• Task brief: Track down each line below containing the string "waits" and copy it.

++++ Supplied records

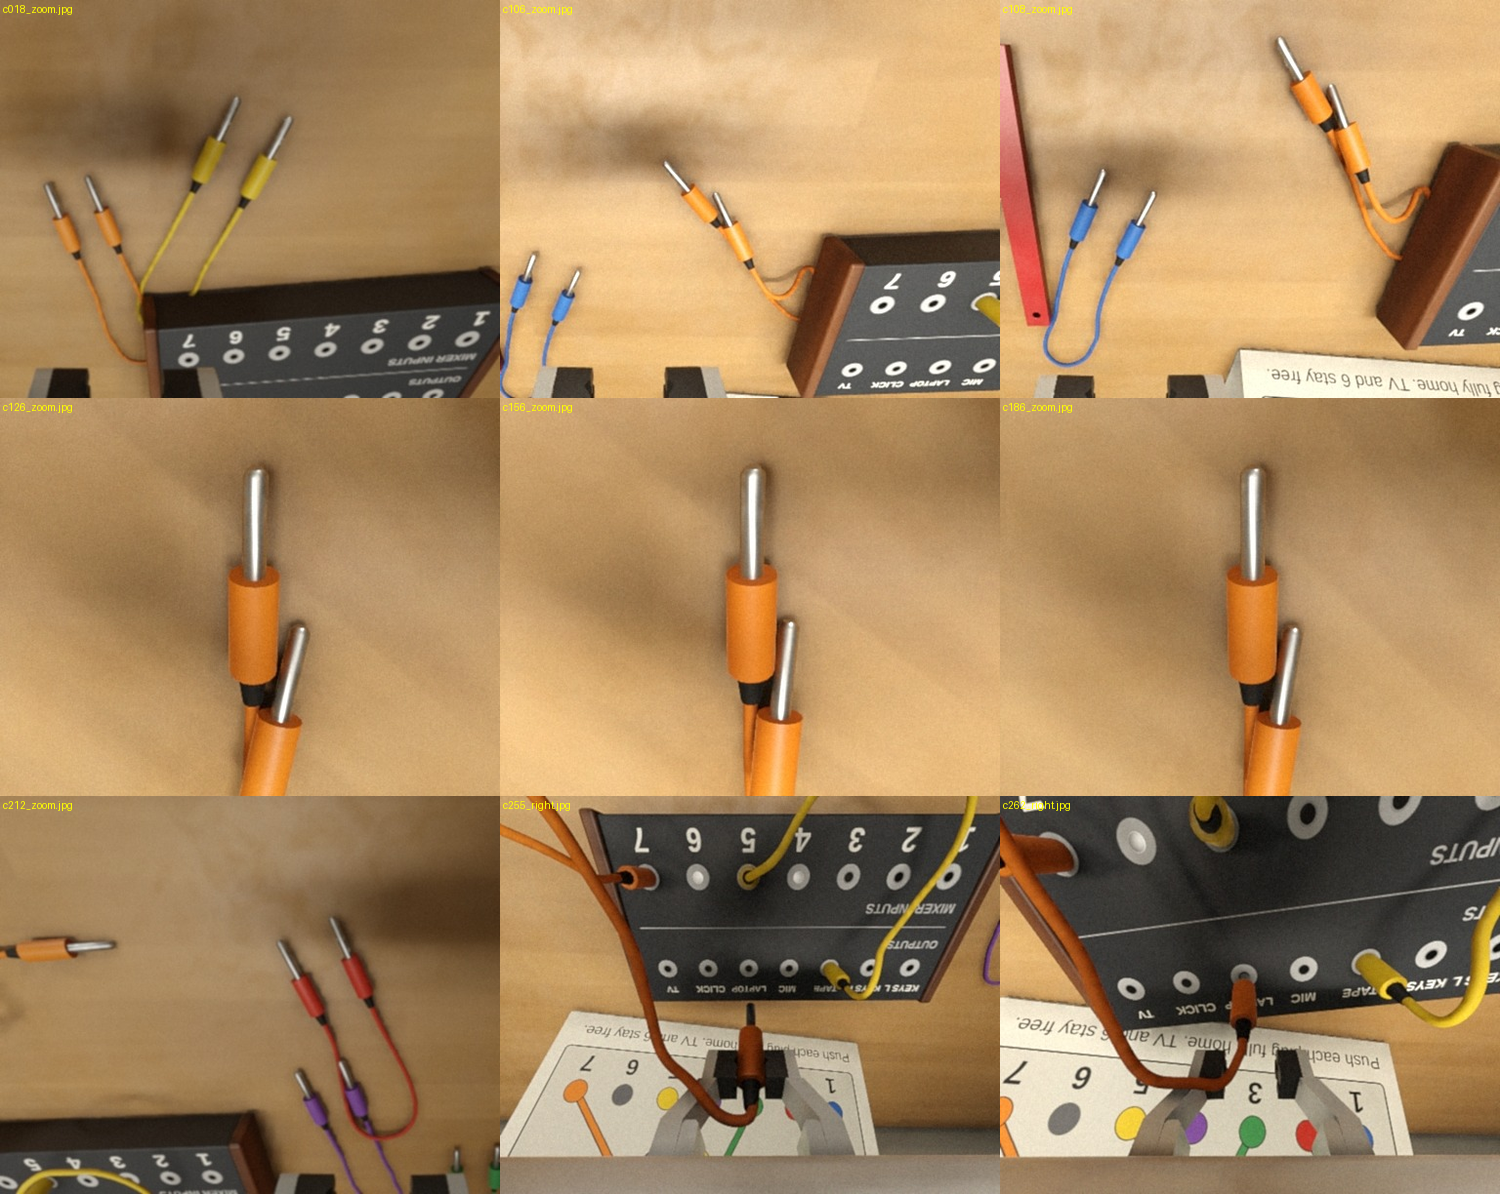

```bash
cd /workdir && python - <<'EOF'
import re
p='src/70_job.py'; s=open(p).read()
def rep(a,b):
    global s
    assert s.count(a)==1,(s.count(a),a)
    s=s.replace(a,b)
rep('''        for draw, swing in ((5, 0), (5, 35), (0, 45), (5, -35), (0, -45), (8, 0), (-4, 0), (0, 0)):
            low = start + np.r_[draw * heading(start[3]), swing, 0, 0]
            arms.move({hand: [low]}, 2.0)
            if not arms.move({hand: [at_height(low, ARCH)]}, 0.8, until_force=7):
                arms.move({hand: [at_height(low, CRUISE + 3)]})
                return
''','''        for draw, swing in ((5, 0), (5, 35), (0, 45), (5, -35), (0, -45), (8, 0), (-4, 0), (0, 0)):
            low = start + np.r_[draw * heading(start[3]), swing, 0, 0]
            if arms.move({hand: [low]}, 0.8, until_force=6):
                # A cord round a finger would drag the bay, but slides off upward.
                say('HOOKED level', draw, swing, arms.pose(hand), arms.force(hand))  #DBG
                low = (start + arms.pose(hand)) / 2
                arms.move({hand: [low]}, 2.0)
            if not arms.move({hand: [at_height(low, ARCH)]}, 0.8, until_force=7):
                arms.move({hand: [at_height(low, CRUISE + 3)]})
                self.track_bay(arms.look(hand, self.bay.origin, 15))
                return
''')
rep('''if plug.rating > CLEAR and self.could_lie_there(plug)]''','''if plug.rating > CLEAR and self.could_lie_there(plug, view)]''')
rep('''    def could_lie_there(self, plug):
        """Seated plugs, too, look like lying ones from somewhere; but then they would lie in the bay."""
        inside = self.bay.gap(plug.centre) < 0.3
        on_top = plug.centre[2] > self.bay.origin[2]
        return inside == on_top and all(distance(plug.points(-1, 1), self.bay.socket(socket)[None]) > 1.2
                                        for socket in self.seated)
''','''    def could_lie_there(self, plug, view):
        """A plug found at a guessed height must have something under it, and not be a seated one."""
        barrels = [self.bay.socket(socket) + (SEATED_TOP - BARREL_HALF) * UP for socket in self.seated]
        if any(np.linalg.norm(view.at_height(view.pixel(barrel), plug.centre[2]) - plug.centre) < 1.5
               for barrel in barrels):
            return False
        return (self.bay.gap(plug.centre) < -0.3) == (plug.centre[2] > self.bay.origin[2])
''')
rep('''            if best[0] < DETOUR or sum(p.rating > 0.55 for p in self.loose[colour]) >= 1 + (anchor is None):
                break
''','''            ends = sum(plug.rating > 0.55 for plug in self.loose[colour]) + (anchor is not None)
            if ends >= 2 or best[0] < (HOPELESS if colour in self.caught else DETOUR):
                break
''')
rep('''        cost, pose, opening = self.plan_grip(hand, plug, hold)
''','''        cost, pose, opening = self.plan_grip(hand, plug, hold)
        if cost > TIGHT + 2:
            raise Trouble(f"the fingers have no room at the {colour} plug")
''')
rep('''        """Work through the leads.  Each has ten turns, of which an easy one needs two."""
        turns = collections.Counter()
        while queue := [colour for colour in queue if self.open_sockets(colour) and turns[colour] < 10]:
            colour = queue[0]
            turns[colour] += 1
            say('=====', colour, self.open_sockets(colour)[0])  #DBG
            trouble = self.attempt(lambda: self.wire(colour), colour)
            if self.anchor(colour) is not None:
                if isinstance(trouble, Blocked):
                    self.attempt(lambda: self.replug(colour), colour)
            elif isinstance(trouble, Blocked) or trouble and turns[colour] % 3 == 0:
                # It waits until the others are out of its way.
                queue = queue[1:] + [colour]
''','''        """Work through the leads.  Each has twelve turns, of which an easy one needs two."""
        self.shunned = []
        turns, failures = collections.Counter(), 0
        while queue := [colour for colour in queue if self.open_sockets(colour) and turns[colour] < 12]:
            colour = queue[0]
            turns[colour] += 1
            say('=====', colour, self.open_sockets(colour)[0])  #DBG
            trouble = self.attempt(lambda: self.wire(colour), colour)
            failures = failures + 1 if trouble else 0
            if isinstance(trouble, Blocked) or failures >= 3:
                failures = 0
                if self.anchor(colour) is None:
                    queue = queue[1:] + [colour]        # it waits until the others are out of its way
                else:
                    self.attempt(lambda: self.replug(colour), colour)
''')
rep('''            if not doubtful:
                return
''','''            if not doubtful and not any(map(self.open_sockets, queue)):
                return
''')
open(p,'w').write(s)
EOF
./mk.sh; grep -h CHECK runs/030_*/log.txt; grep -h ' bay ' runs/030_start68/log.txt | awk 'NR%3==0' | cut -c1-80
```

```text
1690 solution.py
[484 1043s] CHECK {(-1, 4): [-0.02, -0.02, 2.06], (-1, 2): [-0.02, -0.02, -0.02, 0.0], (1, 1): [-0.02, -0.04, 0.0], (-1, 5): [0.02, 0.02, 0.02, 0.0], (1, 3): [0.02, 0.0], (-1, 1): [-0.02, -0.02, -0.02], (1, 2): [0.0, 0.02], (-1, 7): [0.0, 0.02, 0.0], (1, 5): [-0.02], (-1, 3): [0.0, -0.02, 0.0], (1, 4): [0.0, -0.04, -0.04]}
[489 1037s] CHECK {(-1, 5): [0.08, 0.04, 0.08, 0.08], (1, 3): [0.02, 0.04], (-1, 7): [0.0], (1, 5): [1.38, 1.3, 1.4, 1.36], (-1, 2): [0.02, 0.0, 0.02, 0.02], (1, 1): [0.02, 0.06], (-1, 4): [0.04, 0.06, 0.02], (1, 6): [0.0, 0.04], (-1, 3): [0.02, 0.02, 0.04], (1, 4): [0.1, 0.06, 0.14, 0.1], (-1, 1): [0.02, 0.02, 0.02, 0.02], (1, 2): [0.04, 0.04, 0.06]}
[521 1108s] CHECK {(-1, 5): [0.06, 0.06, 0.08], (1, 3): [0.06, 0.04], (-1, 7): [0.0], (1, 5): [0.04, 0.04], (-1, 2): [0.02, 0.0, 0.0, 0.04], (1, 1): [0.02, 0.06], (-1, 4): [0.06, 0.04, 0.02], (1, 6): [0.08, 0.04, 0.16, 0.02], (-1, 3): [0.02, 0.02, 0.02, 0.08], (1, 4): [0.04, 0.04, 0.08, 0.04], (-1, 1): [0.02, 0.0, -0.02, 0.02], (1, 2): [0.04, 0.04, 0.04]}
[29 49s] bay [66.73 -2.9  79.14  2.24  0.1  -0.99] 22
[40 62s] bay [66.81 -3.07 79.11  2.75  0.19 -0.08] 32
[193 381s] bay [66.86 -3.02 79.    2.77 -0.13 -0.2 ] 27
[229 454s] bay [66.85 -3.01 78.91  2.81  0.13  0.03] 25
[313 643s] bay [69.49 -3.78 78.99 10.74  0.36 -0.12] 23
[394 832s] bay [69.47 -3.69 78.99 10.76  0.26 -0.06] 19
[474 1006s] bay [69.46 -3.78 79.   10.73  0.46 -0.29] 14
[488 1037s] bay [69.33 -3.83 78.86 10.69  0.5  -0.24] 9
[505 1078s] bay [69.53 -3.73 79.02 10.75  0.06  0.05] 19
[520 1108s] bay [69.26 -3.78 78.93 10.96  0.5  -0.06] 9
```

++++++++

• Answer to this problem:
                # It waits until the others are out of its way.
                    queue = queue[1:] + [colour]        # it waits until the others are out of its way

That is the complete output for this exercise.